Aus der darin zum Ausdruck kommenden gesetzgeberischen Grundentscheidung wird deutlich, dass der Betriebsrat im Regelfall eine (mögliche) Verletzung seiner Mitbestimmungsrechte bis zum Eintritt der Rechtskraft in einem Hauptsacheverfahren hinzunehmen hat.
Ausnahmsweise kann er allerdings einen Unterlassungsanspruch auch im Wege der einstweiligen Verfügung gemäß § 85 Abs. 2 ArbGG geltend machen. Dabei muss die gebotene Interessenabwägung aber ergeben, dass das Befriedigungsinteresse des Betriebsrates das Schutzinteresse des Arbeitgebers überwiegt. Insoweit ist maßgebend, wie sich die behauptete Verletzung eines Mitbestimmungsrechts im Verhältnis zwischen Arbeitgeber und betroffenen Arbeitnehmern auswirkt und in welchem Umfang die Mitarbeiter effektiv geschützt sind (vgl. GMP/Matthes/Spinner, 8. Aufl., § 85 Rn. 37).

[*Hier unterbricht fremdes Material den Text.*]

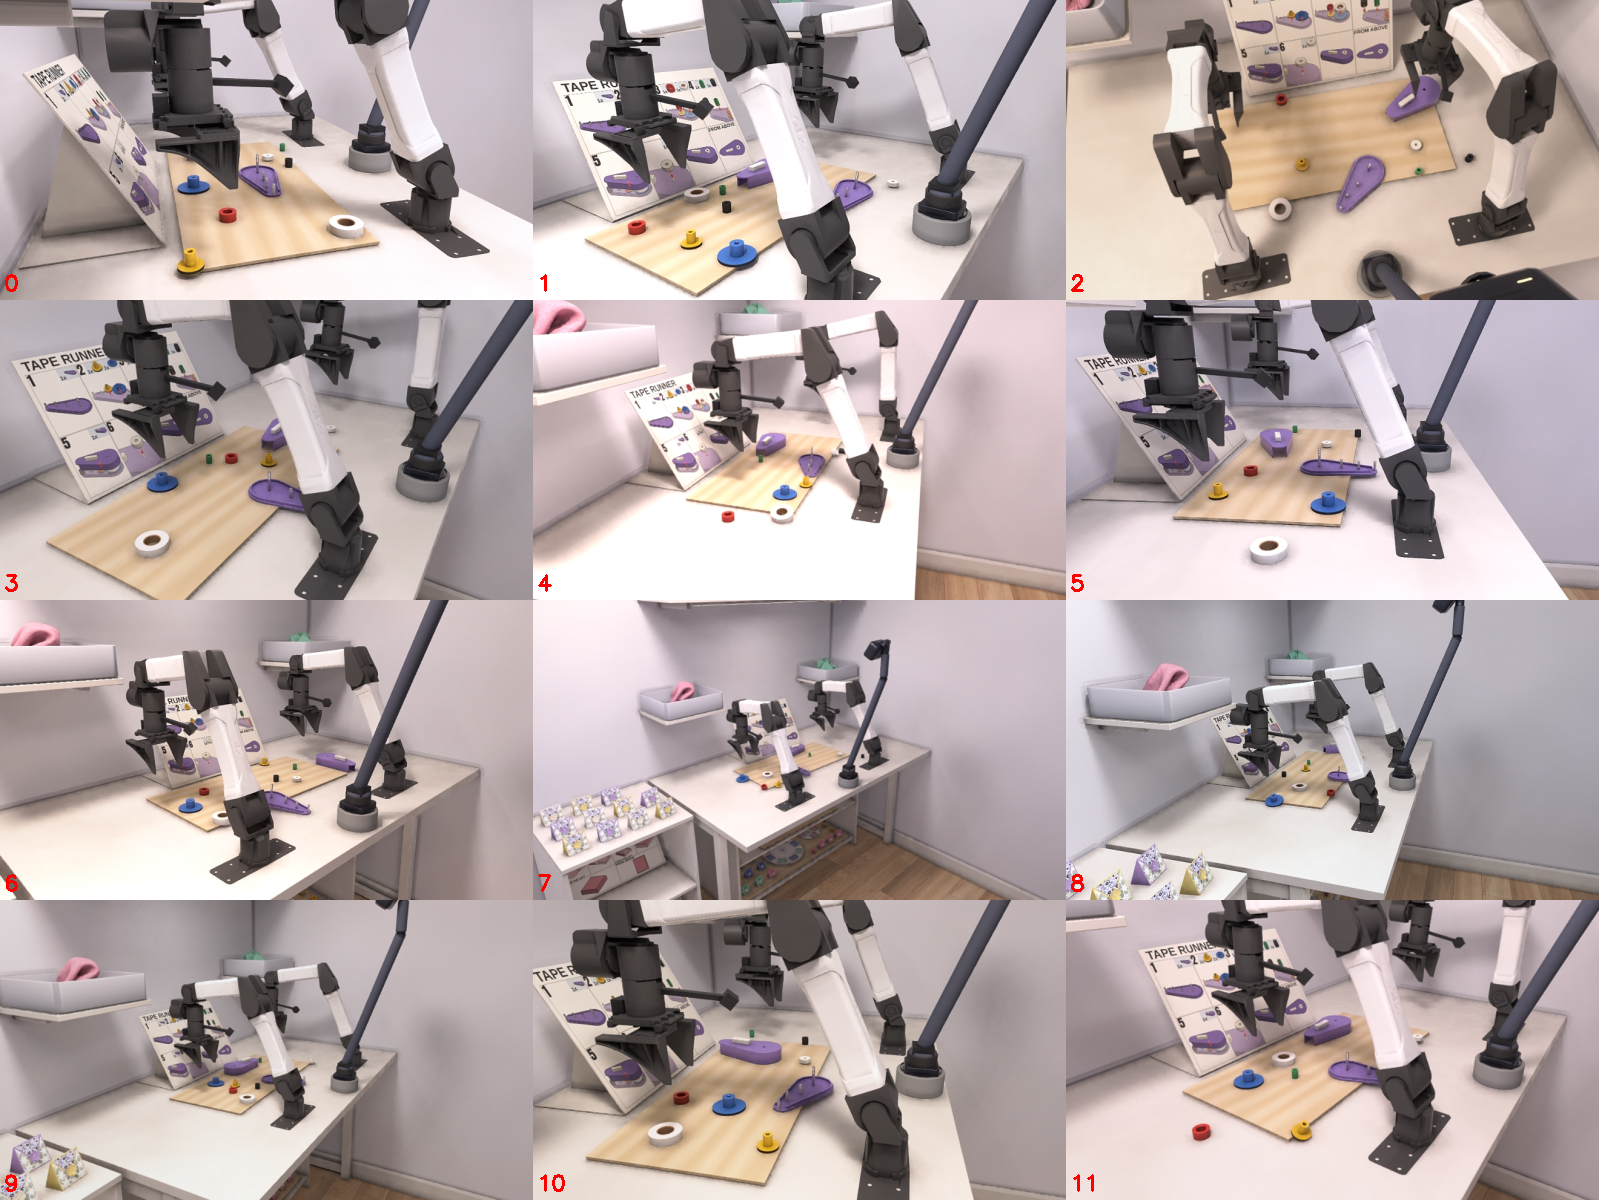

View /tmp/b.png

Nach diesen Maßstäben liegt hier kein Verfügungsgrund vor. Denn der Gesamtbetriebsrat hat nicht dargelegt, weshalb bei einer von ihm behaupteten Vielzahl von Verstößen gegen das Mitbestimmungsrecht des § 87 Abs. 1 Nr. 10 BetrVG namentlich für die von ihm insoweit geschützten Arbeitnehmer unwiederbringliche Nachteile entstehen, wenn die Arbeitgeberin weiterhin möglicherweise nicht vom Einigungsstellenspruch vom 12.06.2012 gedeckte Zulagen an bestimmte Mitarbeiter gewährt. Sollte sich diese Maßnahme nämlich im bereits anhängigen Hauptsacheverfahren (ArbG Paderborn – 1 BV 27/13) rechtskräftig als mitbestimmungswidrig herausstellen, wären zu Unrecht erbrachte Zahlungen ggf. rückgängig zu machen bzw. ausgebliebene Leistungen nachzugewähren (vgl. LAG Hamm, 04.05.2005 – 10 TaBV 54/05).